Только глубокой ночью, проходя по уже избавленной от покупателей стоянке, Зиновий Владимирович узнавал, что обласканный им посетитель выбирал машину не один, а с женой, и никаких признаков приближающихся родов в ее фигуре не обнаруживалось, и что, пересмотрев несколько «пятерок», они перешли к «четверкам», потом, само собой, к «восьмеркам», а потом клиент потянул Пашу к стоявшим в укромном месте «девяносто девятым», ткнул пальцем и сказал строго:
— Беру эту!
— Тебе кто разрешил выдавать машины из резерва Ларри?! — вопил трясущийся Зиновий Владимирович, предвидя неминуемую расправу.
— Вы же и разрешили, — отбивался Паша, — вы мне что сказали? Особое внимание — раз, показать машины — два, пусть выберет то, что нужно, — три. А что, не надо было?..
Изощренность клиентов, всеми правдами и неправдами пытавшихся вышибить из «Инфокара» какую-нибудь халяву, превосходила самые изысканные деяния Остапа Ибрагимовича Бендера, Ходжи Насреддина и Жиль Бласа из Сантильяны.
— Заберите, — говорила случайно попавшемуся под руку Сысоеву рыдающая девица, и слезы с ее пушистых ресниц разлетались горизонтально, — заберите у меня эту кровавую машину, я вас умоляю, заберите ее, я ни спать, ни есть не могу...
— Что случилось? — бледнел и волновался Виктор, наливая девице воды. Девица брякала зубами о стакан и постепенно успокаивалась.
— Вы продали мне машину. Месяц назад.
—Я?
— Нет же, не вы. На вашей стоянке. «Восьмерка», длинное крыло, «мокрый асфальт»
— Так, так. — Виктор кивал головой, пытаясь сообразить, каким образом девице удалось проникнуть в резерв Ларри. — Продолжайте, пожалуйста.
— Вон она стоит, за окном. Посмотрите.
За окном стояла «восьмерка», внешний вид которой однозначно свидетельствовал о недавнем близком контакте с уличным фонарем. Машину окружала кучка интересующихся инфокаровских водителей.

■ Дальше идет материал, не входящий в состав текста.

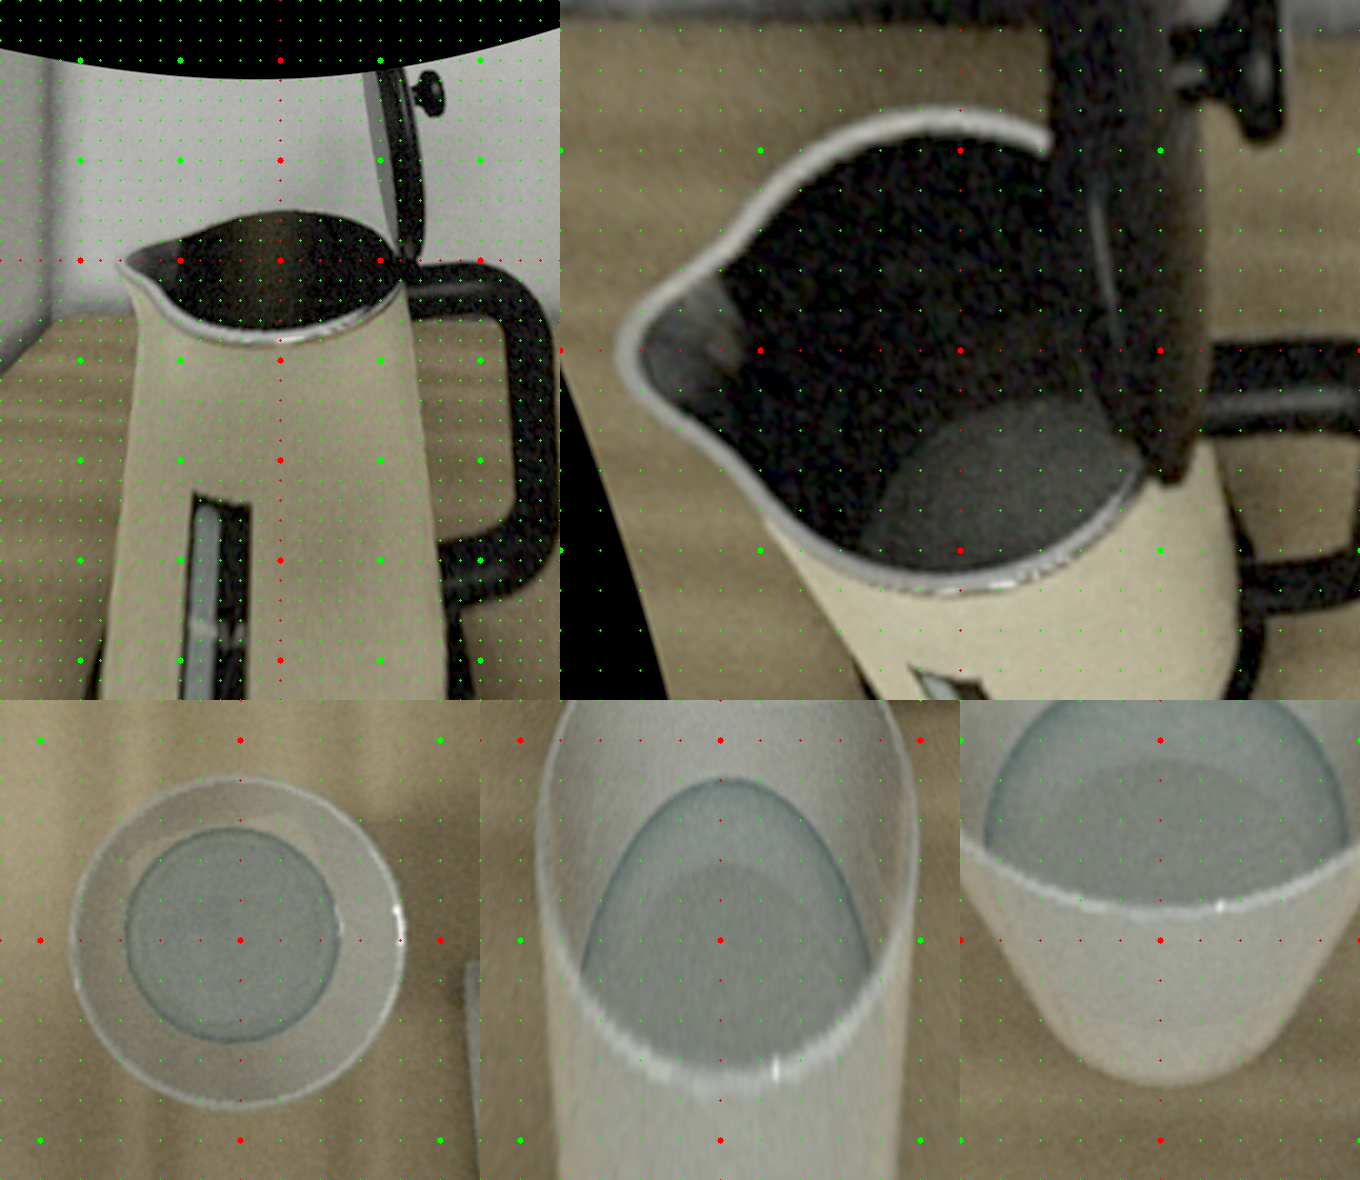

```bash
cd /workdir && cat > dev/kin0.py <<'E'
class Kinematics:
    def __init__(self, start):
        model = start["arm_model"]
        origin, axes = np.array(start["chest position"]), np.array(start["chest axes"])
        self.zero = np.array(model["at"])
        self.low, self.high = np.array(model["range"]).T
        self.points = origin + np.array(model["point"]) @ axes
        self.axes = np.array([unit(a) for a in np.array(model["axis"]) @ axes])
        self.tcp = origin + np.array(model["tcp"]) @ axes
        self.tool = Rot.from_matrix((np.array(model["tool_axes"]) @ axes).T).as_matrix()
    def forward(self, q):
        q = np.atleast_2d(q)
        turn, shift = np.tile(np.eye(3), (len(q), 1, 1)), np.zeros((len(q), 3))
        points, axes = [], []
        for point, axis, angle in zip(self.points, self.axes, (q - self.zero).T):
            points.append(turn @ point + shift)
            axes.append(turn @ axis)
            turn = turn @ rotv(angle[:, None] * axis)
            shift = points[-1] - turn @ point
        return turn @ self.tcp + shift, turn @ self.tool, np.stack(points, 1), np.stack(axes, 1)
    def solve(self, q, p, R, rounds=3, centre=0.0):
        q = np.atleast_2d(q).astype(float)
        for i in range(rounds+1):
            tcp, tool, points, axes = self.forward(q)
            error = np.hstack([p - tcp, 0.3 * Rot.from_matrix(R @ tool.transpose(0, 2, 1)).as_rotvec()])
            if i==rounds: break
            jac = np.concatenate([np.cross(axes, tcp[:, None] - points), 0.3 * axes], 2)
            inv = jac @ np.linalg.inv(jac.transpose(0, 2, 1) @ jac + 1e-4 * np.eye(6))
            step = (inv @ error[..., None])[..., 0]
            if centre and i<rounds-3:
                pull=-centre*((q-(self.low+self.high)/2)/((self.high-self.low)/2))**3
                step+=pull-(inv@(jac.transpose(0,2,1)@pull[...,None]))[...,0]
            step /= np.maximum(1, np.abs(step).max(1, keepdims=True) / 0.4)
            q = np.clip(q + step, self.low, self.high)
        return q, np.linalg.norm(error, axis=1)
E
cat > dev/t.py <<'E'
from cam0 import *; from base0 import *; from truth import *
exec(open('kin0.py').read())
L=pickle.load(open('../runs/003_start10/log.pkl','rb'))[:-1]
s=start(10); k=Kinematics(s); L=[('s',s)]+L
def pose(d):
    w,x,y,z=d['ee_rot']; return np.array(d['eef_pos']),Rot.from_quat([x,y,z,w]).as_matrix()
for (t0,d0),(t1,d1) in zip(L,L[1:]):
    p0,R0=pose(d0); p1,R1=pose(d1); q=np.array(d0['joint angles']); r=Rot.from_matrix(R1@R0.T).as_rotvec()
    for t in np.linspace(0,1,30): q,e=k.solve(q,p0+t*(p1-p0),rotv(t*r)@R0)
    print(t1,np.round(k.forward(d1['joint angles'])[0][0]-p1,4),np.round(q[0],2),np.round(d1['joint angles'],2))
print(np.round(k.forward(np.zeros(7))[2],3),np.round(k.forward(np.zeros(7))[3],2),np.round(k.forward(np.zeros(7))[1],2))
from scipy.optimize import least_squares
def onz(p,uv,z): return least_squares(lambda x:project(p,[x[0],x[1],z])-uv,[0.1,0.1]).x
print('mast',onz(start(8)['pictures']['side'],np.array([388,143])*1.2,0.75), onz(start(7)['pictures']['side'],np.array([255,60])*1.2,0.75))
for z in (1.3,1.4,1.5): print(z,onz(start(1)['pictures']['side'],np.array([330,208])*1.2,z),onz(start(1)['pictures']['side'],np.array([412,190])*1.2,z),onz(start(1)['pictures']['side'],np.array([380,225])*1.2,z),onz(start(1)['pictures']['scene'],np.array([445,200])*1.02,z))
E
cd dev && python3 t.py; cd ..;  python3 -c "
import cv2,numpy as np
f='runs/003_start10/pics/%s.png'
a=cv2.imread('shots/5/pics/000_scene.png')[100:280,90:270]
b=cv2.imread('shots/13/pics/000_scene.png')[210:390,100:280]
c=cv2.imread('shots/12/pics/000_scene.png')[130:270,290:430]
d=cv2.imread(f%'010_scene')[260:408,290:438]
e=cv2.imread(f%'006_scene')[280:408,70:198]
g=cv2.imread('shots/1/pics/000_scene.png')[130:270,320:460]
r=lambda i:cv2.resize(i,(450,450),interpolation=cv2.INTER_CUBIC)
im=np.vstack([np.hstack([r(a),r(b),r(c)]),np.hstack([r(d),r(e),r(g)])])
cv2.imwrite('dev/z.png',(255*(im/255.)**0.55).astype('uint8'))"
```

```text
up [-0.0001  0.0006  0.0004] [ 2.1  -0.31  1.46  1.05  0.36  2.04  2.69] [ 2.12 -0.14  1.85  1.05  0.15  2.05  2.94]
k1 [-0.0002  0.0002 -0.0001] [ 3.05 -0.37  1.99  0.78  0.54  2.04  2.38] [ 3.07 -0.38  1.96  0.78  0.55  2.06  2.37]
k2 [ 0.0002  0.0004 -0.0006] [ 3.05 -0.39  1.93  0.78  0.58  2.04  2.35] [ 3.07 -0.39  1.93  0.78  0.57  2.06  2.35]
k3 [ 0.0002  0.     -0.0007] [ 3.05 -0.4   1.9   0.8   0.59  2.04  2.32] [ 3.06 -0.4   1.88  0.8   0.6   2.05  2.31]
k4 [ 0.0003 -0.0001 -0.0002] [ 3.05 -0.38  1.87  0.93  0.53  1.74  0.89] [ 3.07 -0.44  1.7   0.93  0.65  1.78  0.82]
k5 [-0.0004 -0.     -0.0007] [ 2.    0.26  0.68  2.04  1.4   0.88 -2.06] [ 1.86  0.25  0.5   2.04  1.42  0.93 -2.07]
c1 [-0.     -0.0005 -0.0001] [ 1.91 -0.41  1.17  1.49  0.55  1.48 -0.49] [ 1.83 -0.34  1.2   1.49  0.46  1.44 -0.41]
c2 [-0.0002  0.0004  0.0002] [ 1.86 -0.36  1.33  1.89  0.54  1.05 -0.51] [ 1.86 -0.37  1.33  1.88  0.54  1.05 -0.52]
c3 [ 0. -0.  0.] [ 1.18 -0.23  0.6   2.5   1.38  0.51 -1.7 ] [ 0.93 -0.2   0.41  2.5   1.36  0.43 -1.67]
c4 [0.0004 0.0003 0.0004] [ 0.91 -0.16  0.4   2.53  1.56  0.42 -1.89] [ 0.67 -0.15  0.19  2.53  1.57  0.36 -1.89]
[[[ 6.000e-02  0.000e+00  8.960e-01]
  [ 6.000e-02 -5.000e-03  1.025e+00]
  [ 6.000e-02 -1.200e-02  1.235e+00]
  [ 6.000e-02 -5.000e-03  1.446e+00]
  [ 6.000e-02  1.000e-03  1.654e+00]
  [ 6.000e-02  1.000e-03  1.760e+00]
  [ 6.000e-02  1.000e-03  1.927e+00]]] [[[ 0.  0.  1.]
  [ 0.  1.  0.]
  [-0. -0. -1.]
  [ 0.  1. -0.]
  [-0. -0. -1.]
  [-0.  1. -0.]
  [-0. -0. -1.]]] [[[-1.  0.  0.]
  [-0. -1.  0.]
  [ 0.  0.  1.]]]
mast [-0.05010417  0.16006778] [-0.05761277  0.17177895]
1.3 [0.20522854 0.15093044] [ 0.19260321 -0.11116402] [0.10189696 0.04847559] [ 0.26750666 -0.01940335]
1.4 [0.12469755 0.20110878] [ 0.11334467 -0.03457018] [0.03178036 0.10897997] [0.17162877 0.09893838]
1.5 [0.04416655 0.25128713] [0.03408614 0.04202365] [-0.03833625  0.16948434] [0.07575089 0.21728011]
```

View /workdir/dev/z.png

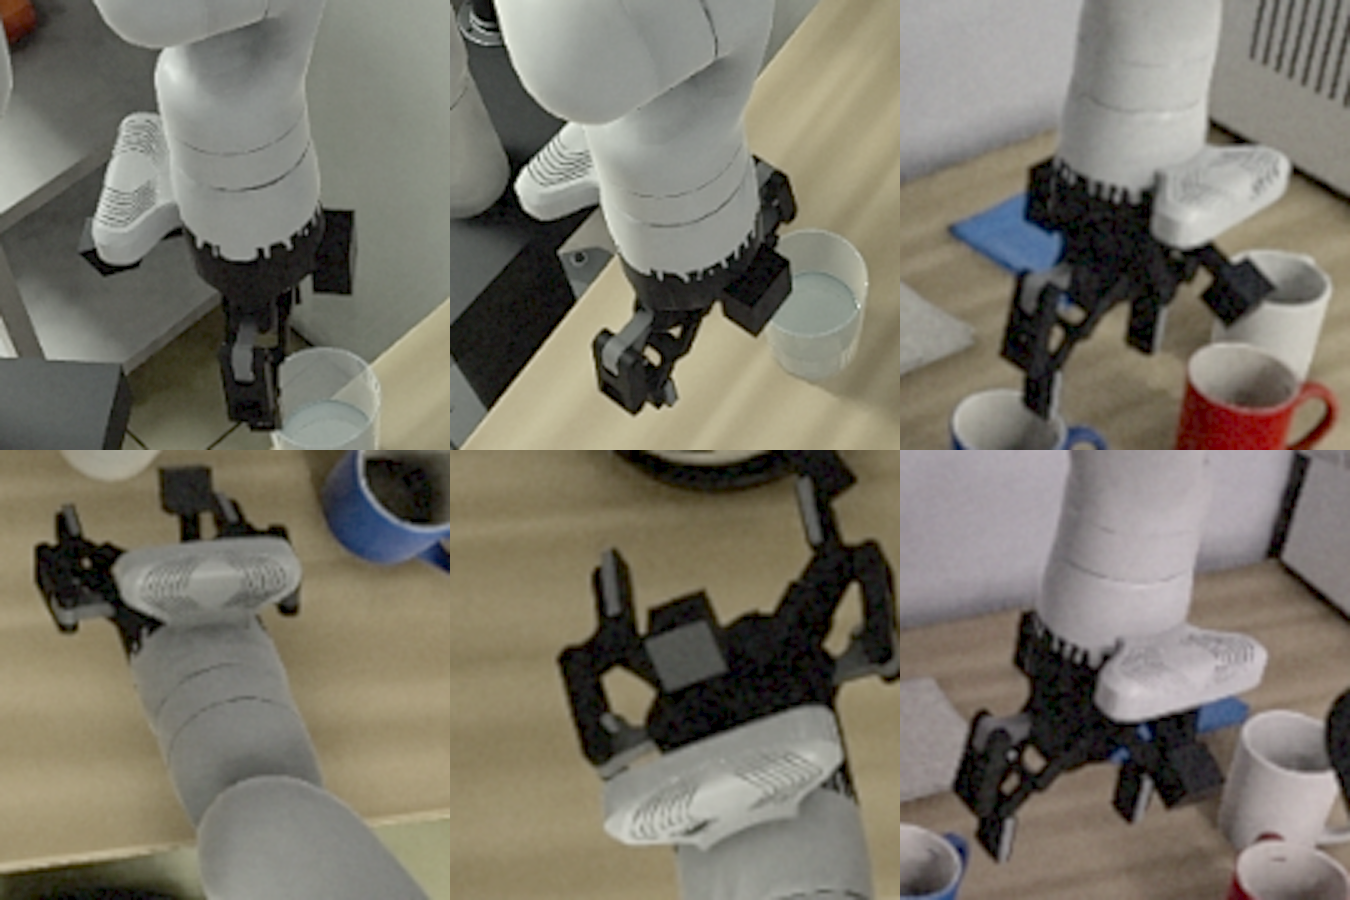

— Дайте, дайте мне сигарету. Спасибо. Я никогда, никогда больше не буду покупать у вас машину. Мне говорили, меня предупреждали, я, дура, не верила. Теперь я точно знаю, кто вы такие.
—Кто?
— Вы убийцы! — Девушка с ужасом озиралась по сторонам.
— Почему?
— А! Вы не знаете! Не прикидывайтесь, пожалуйста. Бандитское гнездо?
— Да почему же?
— Вы в милиции когда-нибудь ночевали? На вас наручники одевали? Нет? А на меня одевали!
И девушка протягивала Виктору дрожащие руки.
— О! Я все теперь понимаю. Все! — переполнившись негодованием, лепетала она.
— Объяснить можете? В конце-то концов!
— Не притворяйтесь! Вы продали эту машину совсем другому человеку!
— Как— другому?
— Так! Узбекскому крестьянину из Ферганы. Я теперь все знаю. Когда он выехал за ворота, ваши убийцы напали на него, вытащили из машины, всего изуродовали и бросили. А машину вернули на стоянку и продали мне. Что, правда глаза колет?
— И где же сейчас этот крестьянин? — вопрошал сбитый с толку Виктор.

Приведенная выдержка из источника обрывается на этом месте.